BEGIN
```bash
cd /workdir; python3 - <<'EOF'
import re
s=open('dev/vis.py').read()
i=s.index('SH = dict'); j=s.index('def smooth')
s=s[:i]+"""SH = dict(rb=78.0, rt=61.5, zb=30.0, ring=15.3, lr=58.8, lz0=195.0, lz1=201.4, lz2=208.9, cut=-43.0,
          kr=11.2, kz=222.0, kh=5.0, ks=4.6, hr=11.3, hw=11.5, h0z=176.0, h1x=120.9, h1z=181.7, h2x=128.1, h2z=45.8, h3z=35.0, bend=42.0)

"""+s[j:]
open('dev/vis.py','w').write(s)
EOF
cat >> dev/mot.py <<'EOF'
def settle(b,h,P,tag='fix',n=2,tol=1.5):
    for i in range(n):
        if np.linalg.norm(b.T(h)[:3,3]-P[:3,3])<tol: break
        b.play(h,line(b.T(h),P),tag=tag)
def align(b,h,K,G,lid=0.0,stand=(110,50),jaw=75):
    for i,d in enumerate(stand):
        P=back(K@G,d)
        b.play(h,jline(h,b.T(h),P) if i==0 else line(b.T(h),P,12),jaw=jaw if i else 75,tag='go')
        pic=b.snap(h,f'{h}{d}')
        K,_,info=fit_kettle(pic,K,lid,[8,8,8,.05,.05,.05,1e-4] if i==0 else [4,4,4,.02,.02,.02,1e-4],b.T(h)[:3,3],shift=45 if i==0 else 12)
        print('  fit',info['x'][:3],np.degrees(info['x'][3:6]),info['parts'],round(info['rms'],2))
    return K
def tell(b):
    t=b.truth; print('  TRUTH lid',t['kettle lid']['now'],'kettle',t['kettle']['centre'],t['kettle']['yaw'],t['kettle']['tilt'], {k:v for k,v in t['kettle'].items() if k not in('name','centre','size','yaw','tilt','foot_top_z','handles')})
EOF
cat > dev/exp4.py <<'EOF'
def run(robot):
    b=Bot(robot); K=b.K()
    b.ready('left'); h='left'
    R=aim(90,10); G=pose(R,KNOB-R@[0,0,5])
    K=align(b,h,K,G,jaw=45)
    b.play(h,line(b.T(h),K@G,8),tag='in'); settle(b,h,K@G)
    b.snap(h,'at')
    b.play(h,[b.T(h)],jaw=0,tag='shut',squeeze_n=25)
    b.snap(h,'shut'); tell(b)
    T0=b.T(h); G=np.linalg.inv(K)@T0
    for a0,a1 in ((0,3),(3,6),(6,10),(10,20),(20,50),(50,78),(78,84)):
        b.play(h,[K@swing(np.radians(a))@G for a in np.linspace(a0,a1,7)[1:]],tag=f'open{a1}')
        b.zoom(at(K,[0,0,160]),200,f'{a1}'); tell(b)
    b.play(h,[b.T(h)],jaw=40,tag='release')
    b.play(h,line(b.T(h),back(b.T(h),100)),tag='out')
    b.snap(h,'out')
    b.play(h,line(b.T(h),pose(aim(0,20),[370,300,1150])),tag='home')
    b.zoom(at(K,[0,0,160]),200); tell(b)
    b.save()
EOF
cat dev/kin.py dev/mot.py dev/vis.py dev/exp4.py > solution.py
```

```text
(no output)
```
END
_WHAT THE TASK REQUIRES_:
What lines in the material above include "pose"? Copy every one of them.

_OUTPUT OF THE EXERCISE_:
    R=aim(90,10); G=pose(R,KNOB-R@[0,0,5])
    b.play(h,line(b.T(h),pose(aim(0,20),[370,300,1150])),tag='home')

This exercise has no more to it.